I just thought of something horrible. Will they be the next thing the airlines will charge extra for? What if you're sick and you don't have the right change? Maybe the person stuffed in the next seat will be willing to chip in Geeze, "Fly the trendy skies and B.Y.O.B.B."
I could do a whole story on the merits of these bags (I won't say "barf bags" cause I don't want to offend anyone.) but this is about nightmare vacations. This incident involves my "little" brother who is now fifty. I was always the one who would get carsick. It was just expected of me. It wasn't what I necessarily wanted to be known for but it was. That's what made this all the more fun.

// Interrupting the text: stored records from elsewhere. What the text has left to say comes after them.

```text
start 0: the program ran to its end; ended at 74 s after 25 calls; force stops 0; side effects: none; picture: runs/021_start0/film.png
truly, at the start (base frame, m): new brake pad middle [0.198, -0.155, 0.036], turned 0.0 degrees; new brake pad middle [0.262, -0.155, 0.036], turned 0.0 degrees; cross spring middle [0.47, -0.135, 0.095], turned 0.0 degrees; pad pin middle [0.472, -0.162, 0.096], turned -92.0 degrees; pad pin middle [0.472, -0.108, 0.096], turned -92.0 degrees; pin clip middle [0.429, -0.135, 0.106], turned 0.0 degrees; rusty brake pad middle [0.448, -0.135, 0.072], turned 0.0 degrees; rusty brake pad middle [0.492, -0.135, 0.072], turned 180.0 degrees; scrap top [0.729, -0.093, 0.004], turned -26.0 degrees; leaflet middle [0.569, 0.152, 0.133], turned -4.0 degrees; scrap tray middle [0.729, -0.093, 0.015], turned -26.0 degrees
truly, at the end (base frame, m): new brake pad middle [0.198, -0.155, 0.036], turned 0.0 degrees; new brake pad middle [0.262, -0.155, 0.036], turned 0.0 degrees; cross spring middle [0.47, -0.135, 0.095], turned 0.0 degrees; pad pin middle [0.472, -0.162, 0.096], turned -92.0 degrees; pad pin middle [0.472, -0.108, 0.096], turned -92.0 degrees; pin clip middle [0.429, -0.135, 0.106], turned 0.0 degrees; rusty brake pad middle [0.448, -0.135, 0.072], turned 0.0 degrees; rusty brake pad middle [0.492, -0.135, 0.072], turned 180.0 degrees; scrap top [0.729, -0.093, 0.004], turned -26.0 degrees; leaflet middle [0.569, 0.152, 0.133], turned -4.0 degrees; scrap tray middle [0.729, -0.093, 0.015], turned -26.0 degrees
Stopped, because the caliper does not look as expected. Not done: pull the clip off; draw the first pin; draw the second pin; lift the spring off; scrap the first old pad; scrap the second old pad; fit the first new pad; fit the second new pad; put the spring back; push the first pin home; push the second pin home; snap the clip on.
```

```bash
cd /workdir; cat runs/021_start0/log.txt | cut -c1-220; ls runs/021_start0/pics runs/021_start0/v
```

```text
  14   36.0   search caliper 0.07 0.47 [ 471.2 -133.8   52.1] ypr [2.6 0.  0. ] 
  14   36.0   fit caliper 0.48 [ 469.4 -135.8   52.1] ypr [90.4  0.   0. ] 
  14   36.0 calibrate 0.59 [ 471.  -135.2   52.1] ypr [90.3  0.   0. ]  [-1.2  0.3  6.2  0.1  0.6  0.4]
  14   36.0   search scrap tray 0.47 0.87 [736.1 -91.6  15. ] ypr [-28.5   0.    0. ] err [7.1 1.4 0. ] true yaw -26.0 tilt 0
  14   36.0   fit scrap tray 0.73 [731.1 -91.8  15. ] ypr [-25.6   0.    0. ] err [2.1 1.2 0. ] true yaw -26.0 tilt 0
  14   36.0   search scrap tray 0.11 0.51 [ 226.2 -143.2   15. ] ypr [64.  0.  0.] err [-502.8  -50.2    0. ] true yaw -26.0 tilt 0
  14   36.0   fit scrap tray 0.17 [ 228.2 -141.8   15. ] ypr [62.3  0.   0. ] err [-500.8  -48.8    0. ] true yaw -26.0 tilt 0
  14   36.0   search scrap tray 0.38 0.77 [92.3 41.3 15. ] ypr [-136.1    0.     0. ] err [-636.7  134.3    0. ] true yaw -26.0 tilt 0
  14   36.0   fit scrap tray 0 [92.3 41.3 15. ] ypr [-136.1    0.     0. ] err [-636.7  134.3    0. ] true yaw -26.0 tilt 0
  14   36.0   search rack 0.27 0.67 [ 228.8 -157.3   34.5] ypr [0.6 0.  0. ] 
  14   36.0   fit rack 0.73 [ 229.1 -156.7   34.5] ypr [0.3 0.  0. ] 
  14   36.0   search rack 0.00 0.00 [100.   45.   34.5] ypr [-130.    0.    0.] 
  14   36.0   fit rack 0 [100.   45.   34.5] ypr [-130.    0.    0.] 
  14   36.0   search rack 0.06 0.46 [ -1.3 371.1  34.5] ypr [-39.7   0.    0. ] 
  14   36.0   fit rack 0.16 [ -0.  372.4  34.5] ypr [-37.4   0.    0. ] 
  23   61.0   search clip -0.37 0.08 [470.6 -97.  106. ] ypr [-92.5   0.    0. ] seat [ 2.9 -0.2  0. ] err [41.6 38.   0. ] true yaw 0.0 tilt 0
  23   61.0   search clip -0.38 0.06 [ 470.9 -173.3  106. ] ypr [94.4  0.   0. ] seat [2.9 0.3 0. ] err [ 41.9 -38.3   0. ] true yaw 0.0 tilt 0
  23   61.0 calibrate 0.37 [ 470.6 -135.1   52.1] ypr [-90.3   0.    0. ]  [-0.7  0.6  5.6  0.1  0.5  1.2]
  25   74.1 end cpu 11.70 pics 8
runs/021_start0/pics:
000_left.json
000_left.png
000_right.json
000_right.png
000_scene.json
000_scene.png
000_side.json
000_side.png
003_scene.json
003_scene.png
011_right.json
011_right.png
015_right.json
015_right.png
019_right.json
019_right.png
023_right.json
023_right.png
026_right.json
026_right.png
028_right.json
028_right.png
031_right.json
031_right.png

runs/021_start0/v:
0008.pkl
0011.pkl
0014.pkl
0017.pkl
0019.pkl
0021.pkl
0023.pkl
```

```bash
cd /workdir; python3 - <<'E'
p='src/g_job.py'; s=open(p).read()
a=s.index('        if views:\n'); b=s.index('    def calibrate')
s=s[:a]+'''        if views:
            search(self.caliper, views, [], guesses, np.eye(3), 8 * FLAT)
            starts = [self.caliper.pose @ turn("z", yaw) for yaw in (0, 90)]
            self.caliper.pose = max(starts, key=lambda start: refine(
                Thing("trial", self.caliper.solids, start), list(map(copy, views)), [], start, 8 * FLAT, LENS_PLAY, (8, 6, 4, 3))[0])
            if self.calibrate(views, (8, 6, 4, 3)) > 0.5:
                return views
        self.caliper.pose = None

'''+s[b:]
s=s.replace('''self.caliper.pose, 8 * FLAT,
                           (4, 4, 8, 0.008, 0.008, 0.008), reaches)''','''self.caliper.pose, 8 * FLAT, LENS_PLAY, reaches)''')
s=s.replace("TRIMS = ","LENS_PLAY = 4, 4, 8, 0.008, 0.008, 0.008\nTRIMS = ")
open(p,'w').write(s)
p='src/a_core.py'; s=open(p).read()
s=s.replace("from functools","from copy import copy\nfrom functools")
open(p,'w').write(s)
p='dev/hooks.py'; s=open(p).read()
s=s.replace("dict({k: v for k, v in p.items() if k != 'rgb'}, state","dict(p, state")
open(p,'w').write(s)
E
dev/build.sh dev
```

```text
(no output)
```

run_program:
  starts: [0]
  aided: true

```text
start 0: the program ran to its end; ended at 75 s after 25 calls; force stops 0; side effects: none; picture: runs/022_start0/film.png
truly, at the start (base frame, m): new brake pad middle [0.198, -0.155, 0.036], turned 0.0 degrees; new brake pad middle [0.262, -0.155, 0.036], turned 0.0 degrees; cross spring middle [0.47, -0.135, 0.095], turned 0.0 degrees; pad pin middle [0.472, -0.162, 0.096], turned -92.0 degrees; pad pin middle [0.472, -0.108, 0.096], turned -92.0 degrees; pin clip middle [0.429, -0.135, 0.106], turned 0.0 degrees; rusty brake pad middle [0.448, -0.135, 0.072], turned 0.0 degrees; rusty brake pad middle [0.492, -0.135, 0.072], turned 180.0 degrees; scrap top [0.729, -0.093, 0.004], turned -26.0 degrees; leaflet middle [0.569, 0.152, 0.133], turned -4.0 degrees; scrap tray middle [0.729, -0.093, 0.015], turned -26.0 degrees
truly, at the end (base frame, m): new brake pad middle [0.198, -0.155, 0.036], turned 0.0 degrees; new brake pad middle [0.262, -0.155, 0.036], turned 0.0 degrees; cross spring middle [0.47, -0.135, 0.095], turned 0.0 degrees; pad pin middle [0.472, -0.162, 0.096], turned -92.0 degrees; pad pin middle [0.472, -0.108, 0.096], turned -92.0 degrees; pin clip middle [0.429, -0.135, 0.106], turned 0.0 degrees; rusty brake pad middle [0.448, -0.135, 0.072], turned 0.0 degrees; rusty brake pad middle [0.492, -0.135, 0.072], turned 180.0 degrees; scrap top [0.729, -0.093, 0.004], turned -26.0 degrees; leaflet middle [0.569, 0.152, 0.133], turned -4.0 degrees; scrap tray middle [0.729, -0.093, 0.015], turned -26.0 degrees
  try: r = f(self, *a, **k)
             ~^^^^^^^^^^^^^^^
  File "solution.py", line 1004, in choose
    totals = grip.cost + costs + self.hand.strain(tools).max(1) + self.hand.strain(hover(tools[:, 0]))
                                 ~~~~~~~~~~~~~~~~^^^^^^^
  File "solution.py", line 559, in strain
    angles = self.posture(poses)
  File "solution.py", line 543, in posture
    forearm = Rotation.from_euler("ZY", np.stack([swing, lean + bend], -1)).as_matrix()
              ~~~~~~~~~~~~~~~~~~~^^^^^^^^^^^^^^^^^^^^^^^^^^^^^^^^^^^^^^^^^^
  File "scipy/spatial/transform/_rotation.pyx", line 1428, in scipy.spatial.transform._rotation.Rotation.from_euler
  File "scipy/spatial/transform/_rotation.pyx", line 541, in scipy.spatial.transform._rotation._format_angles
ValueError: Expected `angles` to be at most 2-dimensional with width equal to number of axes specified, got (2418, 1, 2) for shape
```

When we lived in Illinois, we usually went somewhere within driving distance for vacations. It doesn't matter where we were going. The car incident was all I remember. Just think of the money my parents could have saved on vacations if they had only known that all we would remember would be the puke stories. My brother and I were seated in the third seat of the station wagon facing backwards. The tailgate window was always slightly opened so the others in the car who were seated front to back based on age: the older you were, the closer to the front you were could get ventilation. The open rear window allowed just enough emissions to render one weaker than myself unconscious. The sounds of the smacking and the smell of Juicy Fruit Gum was already making me woosy. I was thinking of starting a fight with my brother when I noticed his skin was a new weird color. I opened a bag "just in case" (which was one of my mother's staple phrases). He accepted this gesture gratefully by filling the bag. I was actually strangely happy that it wasn't me and the attention would be on him this time. We were experts at folding the bags and bending the tabs so the warm contents wouldn't leak out. Apparently the smell had reached my father in the vast distance of the driver's seat. H e was poised and waiting for the coast to be clear. When he sensed the exact right moment was near, he yelled, "NOW!" and the rear window went down. We knew that it meant "hurl" the bag out fast. Luckily it went pretty far. Who says girls can't throw? Then the coolest thing happened. (Remember we were around nine and six years old.) The sealed bag landed hard on a large rock and exploded! My brother and I were witnesses to an explosion not unlike a beige firework! We watched in awe and then couldn't stop laughing. It bonded us for life. Well over forty years later we still bring up the exploding throw-up bag story when the other one needs cheering up.